Imboccata via Luigi Di Molfetta, una raffica di vento particolarmente violenta, fece sobbalzare la macchina; abbassai il finestrino quel tanto che fu sufficiente perché il profumo della salsedine mi inondasse il viso ed il turbine della tramontana mi costringesse a sollevarlo immediatamente. Mancavano quaranta minuti alle 8 e Pasquale mi aspettava nella sua edicola di giornali per consegnarmi il mio fedele quotidiano.
Mi ritenevo mattiniero, eppure pensavo a Pasquale che ,anche in quella fredda mattina di marzo, aveva già ritirato i giornali,distribuito i quotidiani a chi di dovere, ordinato i rimanenti sulla mensola ben in vista ed era in attesa con un «buon giorno» di consegnare ad ogni avventore il suo quotidiano.
Non ero quindi così mattiniero,anzi.. forse era ciò che trasmettevo ogni giorno alle mamme dei miei piccoli pazienti, perché ero particolarmente solerte a raggiungere lo studio .A me stava bene così: avevo sempre e dal primo giorno sentito il bisogno, di dover essere il primo ad arrivare in studio; mi metteva di cattivo umore trovare famiglie ad aspettarmi in piedi sul marciapiede o in macchina e il tempo che mi prendevo prima di iniziare mi serviva ad aprire il programma al computer ed a sistemare le carte e soprattutto «i pensieri.»

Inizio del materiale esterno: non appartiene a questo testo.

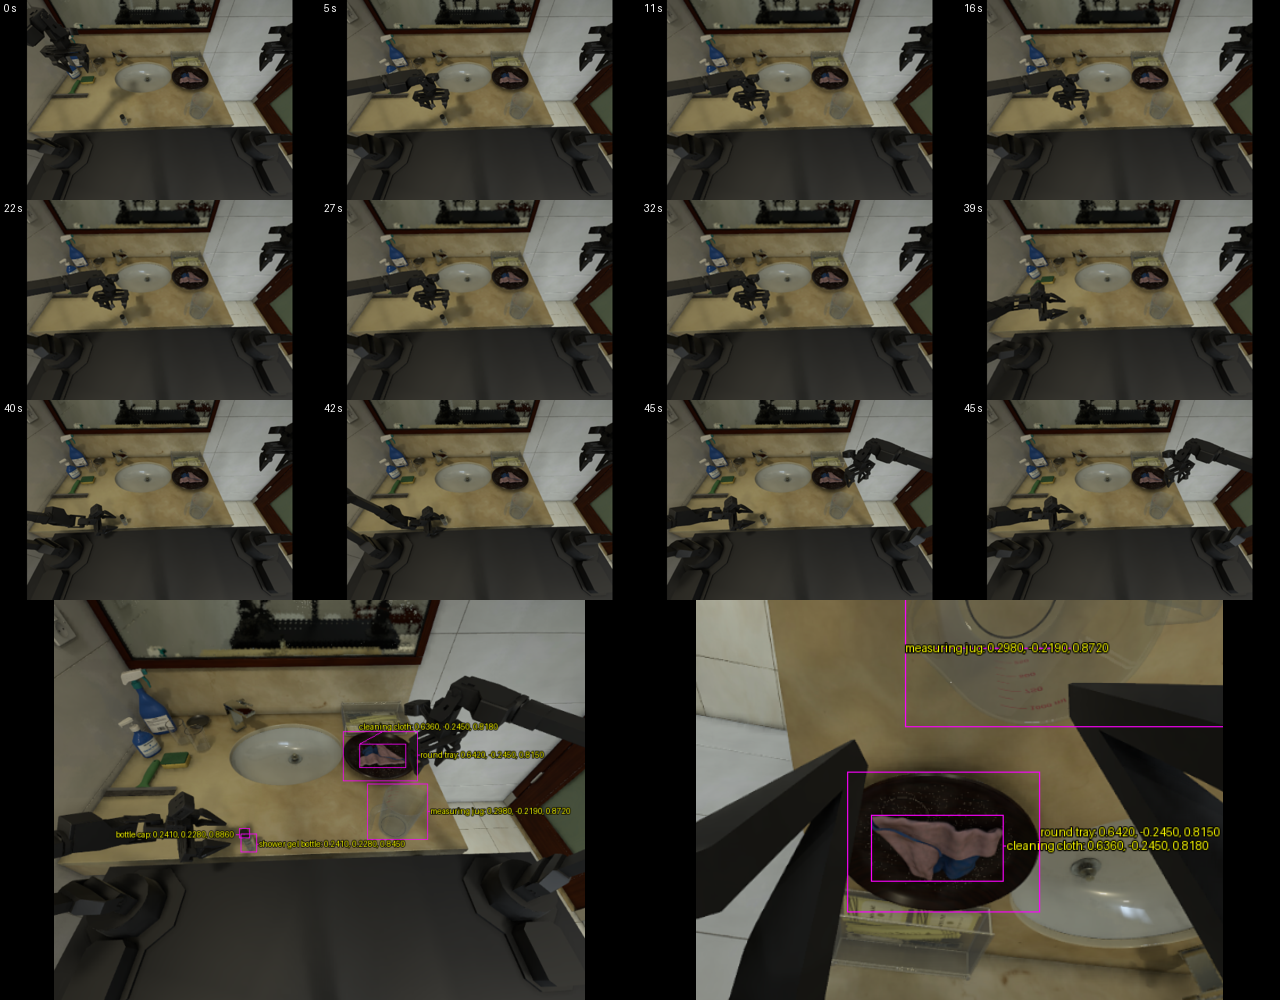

« Nicola mi porti un caffè ed un corretto per favore? »
Era il secondo fisso ed irrinunciabile appuntamento del mattino, e la rassicurante voce di Nicola puntuale mi rispondeva al telefono: «subito dottore e buon giorno». « Buon giorno a te e grazie!»
Sentii il trambusto del vociare di una mamma con il bambino ,mentre lo schermo del pc si illuminava e..preceduta dal passeggino la signora Ilaria fece il suo ingresso in sala visitebc9n la faccia agitata..
«Buongiorno dottore, Manuel questa notte è stato sempre a tossire..»
« tranquilla,lo spogli sul lettino» mentre apro la scheda anagrafica. Manuel ha nove mesi,con una anamnesi patologica remota e prossima negativa. Fin ora non ha fatto nessuna patologia, né ha assunto farmaci in fascia A ,ma solo fisiologiche per il lavaggio nasale. Lo visito rapidamente e confermo alla giovane madre che Manuel non ha niente di serio e che la tosse notturna è stata causata dal ristagno di muco bianco nel nasino. Per cui anche per questa volta« tutto bene..Ilaria..Manuel ha solo una modesta rinite..solo e sempre fisiologica, per due tre volte al giorno,nel nasino.»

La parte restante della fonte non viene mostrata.